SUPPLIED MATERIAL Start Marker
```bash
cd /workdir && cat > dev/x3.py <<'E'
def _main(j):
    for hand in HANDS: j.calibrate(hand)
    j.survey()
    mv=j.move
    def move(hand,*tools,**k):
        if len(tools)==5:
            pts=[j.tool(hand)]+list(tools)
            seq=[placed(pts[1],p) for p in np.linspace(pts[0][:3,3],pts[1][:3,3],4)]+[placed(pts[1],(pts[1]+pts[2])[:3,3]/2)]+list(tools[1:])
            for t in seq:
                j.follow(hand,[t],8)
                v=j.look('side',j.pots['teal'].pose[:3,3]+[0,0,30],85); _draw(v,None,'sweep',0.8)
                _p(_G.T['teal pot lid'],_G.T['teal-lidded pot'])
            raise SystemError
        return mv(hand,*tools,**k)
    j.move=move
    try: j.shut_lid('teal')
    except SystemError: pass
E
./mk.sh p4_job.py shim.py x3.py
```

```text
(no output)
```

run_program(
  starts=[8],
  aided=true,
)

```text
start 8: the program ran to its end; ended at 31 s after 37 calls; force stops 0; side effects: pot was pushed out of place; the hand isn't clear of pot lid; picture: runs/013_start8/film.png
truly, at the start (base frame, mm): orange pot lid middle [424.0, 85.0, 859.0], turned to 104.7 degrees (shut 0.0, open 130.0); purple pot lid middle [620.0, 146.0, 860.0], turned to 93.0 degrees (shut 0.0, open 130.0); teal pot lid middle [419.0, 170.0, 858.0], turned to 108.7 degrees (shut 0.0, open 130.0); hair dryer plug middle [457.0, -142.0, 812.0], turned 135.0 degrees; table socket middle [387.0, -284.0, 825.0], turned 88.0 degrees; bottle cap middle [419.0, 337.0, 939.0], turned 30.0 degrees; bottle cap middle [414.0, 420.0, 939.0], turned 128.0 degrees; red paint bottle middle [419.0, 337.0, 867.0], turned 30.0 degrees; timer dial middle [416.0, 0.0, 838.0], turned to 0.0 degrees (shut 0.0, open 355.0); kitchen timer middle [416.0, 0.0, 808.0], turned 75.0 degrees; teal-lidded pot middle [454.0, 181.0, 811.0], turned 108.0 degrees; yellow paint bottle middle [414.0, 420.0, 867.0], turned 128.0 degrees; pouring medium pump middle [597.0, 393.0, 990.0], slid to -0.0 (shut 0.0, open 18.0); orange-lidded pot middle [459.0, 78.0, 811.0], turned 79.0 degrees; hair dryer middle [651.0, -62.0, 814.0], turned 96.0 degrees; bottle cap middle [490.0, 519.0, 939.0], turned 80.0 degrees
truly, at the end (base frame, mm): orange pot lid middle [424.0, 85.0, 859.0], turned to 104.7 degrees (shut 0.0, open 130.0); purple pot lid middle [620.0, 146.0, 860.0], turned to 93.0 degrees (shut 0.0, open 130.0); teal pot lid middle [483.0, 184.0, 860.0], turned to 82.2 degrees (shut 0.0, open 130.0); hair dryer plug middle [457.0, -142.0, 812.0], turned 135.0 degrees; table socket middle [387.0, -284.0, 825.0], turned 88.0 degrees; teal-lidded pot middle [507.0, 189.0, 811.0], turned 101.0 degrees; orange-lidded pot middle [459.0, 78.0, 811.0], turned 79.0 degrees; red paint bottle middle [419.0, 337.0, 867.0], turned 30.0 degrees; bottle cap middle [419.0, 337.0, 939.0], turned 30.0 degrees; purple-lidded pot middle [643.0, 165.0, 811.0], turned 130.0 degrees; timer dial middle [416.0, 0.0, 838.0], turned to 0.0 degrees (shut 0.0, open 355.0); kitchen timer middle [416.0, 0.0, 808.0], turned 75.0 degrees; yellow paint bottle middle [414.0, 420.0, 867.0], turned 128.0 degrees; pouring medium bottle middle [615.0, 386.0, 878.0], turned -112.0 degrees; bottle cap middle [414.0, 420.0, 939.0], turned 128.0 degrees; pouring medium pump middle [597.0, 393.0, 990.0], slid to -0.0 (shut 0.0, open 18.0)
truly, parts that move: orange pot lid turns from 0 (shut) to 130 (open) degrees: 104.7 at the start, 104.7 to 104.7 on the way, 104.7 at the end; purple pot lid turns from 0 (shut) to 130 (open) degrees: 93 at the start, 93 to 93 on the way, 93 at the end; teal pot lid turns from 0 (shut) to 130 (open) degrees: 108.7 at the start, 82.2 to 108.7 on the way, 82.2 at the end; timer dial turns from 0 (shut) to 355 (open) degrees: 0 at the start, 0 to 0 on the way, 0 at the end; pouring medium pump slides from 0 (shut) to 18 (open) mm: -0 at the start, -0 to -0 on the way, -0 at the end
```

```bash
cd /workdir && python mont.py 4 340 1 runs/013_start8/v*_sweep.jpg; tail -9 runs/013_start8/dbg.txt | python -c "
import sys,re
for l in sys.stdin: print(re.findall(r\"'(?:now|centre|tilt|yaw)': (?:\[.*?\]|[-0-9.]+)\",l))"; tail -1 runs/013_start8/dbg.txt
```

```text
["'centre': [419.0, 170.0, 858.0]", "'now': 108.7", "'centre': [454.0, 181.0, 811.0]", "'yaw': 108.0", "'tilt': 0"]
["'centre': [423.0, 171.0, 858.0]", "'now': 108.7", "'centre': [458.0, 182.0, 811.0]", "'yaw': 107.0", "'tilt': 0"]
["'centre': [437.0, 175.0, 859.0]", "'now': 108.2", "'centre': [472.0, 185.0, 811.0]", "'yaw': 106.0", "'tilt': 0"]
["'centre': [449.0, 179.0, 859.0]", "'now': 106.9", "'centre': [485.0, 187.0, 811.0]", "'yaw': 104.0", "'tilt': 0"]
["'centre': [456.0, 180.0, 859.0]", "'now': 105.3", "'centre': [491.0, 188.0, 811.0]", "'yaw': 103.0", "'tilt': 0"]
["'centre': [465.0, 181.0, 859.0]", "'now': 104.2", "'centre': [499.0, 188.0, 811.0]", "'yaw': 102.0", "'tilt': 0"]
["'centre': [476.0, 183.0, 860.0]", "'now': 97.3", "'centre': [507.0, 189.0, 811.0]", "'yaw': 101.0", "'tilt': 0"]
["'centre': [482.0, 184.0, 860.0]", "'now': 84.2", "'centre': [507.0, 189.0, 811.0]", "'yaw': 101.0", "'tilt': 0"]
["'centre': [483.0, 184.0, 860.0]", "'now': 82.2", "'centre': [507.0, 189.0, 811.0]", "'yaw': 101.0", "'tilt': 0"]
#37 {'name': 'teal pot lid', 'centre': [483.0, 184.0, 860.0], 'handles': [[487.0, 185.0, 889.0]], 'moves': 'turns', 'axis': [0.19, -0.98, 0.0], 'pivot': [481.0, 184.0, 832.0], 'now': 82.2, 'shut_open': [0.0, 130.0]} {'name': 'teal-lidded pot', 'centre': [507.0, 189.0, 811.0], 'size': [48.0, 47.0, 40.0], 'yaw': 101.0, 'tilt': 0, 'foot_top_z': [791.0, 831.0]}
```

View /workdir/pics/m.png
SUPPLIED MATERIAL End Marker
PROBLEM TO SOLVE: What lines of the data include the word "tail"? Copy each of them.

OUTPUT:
cd /workdir && python mont.py 4 340 1 runs/013_start8/v*_sweep.jpg; tail -9 runs/013_start8/dbg.txt | python -c "
for l in sys.stdin: print(re.findall(r\"'(?:now|centre|tilt|yaw)': (?:\[.*?\]|[-0-9.]+)\",l))"; tail -1 runs/013_start8/dbg.txt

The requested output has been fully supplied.